Erdrich tells that someone other than you enters your life even without  you knowing it. The dust and the pink molds, they will grow and accumulate in time. And it is the same with people. They’ll hang around you, coating those little mementos you’ve stocked in your house. And there’s a big tendency that they’ll bother you, even make your hands dirty. But Erdrich tells that instead of wiping and/or washing them clean, we should let them be. Remember that they are only little life forms. They will not harm you unless you want them to, so let them stay. Materials, for Erdrich, can be broken or can be thrown out of the house. But life should always stay. And she persuades you to accept them because these little forms of life will help you grow and mature as a person.

I mean, we’ve seen this a lot in our science class. A glass of freshwater becomes stale after days of isolation. And it’s the same thing with life.

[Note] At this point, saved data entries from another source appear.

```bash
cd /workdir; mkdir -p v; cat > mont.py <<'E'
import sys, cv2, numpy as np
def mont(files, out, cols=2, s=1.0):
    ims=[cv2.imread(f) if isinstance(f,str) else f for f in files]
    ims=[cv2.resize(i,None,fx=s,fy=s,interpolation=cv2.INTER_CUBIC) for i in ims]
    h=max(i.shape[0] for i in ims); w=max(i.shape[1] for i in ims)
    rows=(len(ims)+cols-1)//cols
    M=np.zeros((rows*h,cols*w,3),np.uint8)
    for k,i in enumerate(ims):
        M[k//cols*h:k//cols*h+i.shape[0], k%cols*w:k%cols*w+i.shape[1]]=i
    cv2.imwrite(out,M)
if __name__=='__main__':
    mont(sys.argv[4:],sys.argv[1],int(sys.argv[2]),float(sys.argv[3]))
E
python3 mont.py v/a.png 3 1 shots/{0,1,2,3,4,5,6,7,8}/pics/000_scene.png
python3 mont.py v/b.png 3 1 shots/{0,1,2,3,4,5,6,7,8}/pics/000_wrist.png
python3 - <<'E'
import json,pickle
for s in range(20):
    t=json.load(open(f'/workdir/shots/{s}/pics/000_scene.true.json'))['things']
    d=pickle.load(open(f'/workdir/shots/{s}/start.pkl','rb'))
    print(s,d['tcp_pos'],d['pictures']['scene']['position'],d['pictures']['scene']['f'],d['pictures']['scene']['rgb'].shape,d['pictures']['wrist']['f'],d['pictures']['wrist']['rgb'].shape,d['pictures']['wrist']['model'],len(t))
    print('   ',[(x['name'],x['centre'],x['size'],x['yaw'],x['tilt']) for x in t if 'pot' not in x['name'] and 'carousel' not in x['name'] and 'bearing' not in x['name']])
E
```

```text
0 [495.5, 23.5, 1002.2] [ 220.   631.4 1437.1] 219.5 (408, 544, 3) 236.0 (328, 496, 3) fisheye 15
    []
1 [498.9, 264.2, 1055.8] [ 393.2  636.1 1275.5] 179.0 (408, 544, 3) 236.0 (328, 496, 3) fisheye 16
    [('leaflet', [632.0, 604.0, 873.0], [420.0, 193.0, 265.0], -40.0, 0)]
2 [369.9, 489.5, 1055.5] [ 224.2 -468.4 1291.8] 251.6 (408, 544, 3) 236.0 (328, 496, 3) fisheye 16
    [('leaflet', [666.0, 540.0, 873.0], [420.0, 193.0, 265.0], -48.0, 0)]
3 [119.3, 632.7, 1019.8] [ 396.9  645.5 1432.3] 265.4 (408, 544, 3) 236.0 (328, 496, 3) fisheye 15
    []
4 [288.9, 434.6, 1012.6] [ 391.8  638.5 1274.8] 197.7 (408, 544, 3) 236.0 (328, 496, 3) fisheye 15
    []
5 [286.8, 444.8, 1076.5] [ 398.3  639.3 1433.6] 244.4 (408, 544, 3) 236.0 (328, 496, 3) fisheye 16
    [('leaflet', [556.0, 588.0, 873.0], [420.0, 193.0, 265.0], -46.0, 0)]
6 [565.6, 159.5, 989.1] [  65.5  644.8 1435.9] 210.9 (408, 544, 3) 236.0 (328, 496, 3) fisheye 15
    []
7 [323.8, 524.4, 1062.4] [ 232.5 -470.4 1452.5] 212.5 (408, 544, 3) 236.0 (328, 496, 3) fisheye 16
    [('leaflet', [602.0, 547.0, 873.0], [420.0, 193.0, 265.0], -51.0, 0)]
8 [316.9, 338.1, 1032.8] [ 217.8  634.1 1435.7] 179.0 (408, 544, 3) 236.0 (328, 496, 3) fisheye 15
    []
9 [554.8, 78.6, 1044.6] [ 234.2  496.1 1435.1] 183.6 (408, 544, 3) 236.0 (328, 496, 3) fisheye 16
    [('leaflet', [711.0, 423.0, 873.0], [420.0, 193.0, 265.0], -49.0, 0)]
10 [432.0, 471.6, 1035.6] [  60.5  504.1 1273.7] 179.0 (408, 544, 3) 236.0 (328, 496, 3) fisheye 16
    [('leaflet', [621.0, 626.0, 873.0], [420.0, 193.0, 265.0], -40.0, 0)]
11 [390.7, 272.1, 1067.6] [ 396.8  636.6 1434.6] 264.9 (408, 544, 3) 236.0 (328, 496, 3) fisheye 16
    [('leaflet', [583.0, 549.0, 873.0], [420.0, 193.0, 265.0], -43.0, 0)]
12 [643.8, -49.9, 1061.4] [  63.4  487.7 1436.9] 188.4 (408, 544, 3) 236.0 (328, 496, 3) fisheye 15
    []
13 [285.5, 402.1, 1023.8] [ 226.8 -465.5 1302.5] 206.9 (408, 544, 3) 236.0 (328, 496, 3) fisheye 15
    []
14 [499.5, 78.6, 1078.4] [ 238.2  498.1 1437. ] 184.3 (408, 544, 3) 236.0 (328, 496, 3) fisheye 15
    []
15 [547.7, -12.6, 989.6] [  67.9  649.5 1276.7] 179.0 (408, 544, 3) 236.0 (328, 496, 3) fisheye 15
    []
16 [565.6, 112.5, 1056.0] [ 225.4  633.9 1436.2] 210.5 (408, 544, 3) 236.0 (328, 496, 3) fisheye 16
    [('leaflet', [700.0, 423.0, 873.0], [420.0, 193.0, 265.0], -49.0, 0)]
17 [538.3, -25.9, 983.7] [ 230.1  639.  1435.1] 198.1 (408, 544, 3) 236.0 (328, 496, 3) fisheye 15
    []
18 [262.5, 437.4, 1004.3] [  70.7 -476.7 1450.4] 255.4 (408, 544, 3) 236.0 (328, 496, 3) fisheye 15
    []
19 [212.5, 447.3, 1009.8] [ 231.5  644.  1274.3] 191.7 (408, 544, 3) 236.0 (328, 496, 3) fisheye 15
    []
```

If we do not accept life forms other than our own selves, we become stale- only fixed to the material stuff, lacking richness that comes from sharing your life with other people’s lives.

Of course, Erdrich’ advice to herself seems so easy to read but so hard to do in life. Because we’ve been conditioned to clean our houses and to eradicate useless stuffs and bacteria. But it does not mean it is impossible. I, for one, can start slowly- stashing used notebooks in my closet, one at a time.